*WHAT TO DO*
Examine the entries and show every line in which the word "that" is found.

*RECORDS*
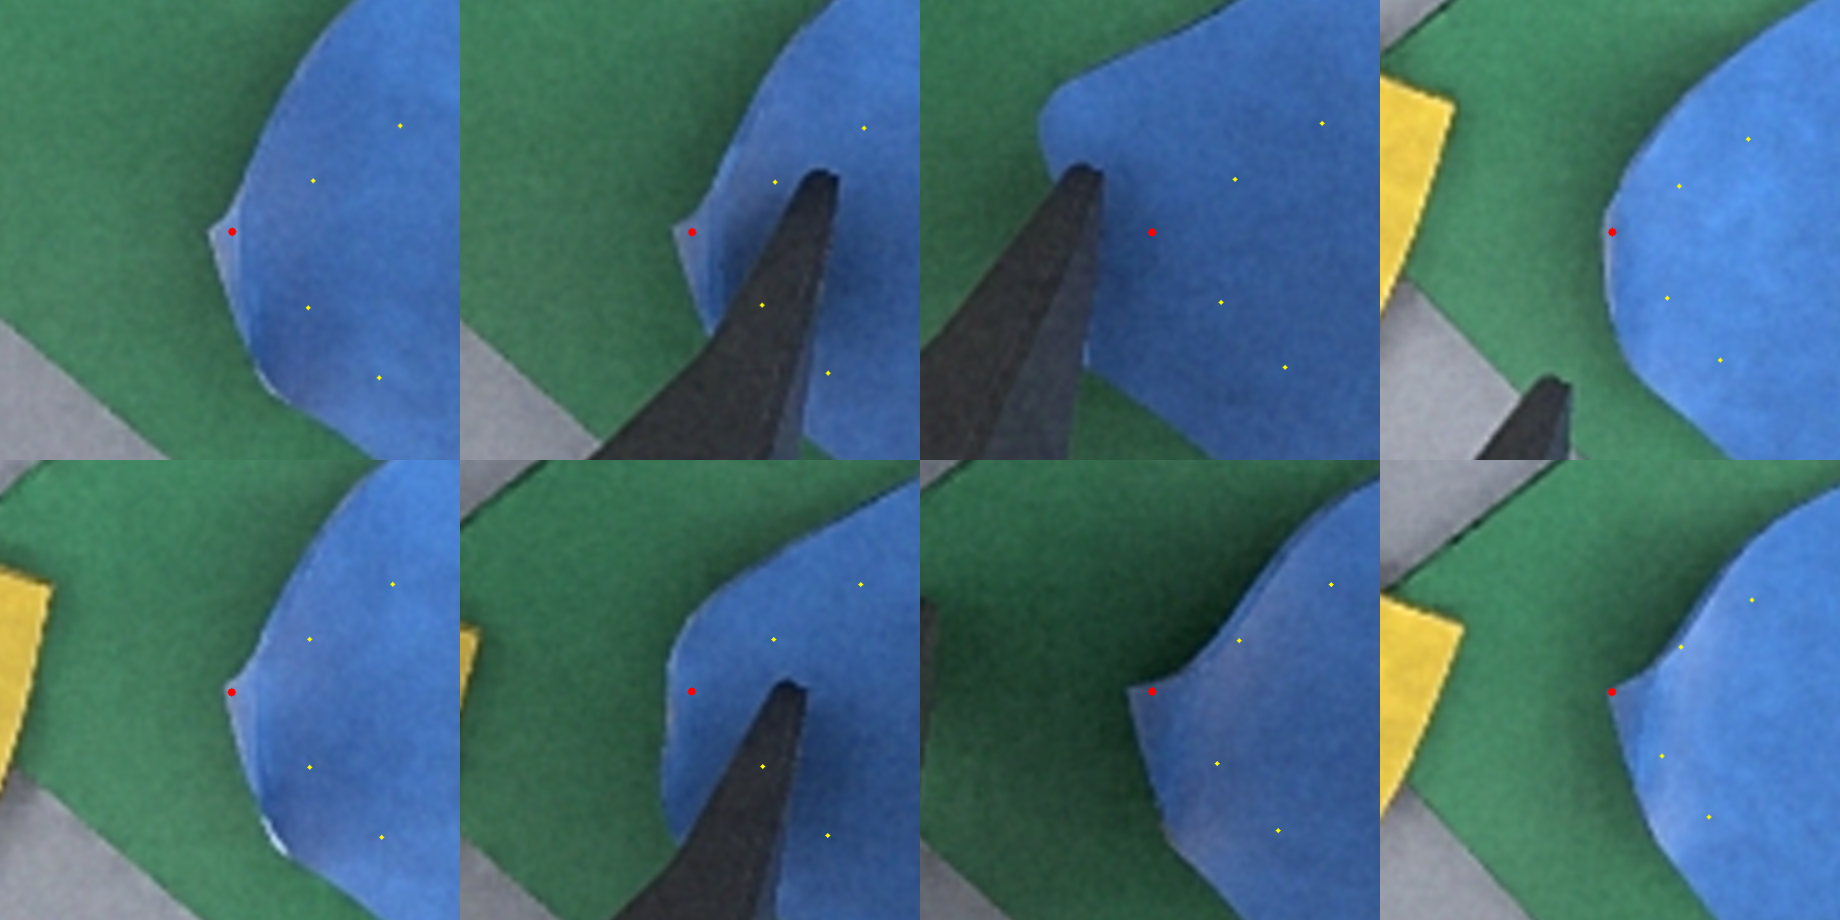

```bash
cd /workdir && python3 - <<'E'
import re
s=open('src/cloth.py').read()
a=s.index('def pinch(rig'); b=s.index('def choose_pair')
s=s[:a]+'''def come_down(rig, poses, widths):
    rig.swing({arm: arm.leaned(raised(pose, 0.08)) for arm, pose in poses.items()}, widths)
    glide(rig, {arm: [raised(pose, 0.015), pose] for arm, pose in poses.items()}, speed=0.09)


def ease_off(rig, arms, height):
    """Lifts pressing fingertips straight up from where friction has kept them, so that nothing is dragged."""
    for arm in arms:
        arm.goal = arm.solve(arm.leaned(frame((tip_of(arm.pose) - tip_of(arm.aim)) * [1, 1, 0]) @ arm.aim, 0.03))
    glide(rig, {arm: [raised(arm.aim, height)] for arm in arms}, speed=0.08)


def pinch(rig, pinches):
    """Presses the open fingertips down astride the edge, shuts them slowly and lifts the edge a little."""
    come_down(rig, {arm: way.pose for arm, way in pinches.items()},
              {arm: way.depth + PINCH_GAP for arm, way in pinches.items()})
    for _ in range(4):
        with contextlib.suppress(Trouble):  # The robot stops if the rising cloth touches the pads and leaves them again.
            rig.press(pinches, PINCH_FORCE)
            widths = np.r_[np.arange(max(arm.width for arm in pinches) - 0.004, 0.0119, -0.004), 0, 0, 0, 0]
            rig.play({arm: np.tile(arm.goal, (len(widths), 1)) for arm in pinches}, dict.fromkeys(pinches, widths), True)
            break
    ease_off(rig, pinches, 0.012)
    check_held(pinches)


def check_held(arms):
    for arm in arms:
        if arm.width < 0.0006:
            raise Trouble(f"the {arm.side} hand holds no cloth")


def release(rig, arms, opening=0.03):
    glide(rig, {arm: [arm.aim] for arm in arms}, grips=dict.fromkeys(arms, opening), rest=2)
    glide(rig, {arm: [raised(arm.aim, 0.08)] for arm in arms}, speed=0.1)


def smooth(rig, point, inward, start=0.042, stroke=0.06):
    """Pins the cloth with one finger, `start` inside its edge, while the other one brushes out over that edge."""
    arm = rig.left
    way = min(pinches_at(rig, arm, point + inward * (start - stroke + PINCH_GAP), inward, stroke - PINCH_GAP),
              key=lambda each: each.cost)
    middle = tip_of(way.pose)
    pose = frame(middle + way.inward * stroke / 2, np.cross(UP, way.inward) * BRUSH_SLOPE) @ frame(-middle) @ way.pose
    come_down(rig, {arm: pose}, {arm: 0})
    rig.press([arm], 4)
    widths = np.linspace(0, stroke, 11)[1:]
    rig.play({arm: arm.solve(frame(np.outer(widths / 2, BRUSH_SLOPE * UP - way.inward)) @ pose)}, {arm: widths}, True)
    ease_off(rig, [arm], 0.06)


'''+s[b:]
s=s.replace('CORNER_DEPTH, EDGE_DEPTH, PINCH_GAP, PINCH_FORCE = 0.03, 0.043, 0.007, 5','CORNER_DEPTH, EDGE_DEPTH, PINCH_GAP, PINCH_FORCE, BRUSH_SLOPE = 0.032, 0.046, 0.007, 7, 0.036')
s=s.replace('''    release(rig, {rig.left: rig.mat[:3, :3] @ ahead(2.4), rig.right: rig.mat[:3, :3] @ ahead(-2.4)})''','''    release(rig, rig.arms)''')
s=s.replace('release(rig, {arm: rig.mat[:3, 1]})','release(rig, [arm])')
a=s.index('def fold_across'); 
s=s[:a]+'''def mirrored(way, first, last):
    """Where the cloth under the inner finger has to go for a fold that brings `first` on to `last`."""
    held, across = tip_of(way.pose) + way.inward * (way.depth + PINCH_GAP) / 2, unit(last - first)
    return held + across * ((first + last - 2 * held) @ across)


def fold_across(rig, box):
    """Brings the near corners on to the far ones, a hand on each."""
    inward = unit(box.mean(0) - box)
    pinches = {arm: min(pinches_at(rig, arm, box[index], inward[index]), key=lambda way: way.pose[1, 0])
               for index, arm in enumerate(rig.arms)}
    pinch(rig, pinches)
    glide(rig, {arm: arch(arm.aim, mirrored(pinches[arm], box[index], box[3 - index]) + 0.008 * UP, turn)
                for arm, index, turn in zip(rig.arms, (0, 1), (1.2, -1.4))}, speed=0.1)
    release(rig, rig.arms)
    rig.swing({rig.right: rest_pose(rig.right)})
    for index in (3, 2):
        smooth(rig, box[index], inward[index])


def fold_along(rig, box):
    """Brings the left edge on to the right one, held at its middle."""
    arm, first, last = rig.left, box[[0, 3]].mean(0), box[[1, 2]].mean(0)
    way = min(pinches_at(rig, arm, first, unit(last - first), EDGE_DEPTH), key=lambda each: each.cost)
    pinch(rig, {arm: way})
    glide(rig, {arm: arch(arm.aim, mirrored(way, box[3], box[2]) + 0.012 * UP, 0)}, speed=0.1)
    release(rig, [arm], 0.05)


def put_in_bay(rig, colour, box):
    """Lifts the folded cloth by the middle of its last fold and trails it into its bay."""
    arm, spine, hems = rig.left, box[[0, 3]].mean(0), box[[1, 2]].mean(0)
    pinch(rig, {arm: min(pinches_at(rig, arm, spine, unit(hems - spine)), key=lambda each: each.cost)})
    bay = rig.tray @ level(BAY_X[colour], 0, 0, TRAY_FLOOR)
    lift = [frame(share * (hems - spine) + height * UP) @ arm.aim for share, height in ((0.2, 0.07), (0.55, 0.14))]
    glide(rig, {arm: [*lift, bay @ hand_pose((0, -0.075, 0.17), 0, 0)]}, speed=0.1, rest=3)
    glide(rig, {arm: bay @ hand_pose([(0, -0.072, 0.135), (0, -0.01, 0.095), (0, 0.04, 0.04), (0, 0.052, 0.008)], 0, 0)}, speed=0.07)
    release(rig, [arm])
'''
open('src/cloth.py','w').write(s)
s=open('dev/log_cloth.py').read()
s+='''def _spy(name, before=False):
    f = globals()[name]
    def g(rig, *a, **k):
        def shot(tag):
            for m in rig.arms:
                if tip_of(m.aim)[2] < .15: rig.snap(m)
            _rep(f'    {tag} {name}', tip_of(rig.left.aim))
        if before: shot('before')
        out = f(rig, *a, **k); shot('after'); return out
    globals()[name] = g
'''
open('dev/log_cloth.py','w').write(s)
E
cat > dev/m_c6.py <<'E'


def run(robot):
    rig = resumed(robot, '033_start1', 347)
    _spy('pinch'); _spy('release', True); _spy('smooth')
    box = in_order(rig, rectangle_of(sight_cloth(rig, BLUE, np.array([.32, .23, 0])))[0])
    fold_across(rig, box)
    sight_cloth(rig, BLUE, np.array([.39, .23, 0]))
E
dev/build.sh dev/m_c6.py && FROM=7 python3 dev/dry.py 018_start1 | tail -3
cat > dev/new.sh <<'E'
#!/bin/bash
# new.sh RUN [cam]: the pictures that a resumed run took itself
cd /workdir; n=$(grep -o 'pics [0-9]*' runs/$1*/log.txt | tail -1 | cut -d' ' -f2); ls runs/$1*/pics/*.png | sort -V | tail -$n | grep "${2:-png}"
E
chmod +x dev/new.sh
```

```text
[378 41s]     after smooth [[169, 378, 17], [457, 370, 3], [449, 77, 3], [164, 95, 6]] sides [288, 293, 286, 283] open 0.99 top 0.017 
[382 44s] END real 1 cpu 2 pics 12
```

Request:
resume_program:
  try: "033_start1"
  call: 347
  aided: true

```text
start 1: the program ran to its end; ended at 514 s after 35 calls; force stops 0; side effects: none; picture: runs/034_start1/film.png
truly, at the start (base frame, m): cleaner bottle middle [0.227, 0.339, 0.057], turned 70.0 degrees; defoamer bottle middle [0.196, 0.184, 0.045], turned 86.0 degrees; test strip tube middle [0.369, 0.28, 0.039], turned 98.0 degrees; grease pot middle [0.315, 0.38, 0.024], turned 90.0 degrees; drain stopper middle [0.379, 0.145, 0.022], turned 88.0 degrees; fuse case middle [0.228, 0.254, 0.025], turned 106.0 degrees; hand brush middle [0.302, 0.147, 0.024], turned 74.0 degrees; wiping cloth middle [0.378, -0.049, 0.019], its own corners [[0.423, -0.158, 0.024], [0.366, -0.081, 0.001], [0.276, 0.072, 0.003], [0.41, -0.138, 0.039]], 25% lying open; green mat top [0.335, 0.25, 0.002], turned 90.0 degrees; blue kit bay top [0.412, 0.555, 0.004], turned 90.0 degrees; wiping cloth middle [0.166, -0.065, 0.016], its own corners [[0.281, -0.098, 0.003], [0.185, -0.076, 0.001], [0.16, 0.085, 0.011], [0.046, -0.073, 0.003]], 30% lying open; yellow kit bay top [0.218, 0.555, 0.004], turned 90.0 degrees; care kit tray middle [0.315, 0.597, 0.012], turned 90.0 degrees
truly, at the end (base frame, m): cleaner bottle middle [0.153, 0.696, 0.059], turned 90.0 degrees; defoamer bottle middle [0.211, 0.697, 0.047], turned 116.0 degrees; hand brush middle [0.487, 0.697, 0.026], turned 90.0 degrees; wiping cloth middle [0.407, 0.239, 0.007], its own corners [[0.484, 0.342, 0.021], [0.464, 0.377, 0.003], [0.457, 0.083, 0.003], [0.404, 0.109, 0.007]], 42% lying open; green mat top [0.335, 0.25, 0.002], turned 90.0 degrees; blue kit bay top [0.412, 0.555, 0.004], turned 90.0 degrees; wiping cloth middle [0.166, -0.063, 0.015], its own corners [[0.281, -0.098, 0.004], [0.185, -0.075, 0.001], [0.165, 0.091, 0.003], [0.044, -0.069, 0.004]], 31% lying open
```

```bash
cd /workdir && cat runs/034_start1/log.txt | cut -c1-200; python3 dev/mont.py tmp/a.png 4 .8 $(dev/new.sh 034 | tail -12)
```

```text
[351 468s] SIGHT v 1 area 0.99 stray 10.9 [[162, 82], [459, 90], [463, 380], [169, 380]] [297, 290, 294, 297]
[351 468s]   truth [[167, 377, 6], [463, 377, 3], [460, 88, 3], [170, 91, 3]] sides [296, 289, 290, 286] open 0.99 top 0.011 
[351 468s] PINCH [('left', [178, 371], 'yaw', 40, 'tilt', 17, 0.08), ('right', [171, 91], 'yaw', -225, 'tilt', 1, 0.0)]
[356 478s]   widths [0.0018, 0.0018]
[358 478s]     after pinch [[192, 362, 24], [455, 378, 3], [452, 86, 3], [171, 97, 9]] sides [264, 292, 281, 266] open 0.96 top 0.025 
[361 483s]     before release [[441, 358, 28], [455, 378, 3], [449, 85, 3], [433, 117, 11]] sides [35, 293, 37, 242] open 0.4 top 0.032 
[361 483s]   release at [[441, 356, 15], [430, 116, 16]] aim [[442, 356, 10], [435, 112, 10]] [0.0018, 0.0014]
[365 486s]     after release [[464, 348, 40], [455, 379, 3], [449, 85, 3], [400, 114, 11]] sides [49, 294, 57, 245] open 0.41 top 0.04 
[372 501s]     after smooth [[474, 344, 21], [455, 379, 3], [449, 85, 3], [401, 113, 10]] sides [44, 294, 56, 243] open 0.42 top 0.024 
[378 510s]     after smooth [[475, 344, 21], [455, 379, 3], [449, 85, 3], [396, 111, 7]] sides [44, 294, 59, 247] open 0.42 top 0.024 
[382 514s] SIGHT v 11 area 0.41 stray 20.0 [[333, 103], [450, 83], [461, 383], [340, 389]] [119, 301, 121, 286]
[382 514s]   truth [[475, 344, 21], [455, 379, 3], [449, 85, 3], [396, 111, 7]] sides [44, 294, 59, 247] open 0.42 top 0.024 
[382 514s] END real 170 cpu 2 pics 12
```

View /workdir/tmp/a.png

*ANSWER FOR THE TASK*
    """Lifts pressing fingertips straight up from where friction has kept them, so that nothing is dragged."""
    """Pins the cloth with one finger, `start` inside its edge, while the other one brushes out over that edge."""
    """Where the cloth under the inner finger has to go for a fold that brings `first` on to `last`."""
# new.sh RUN [cam]: the pictures that a resumed run took itself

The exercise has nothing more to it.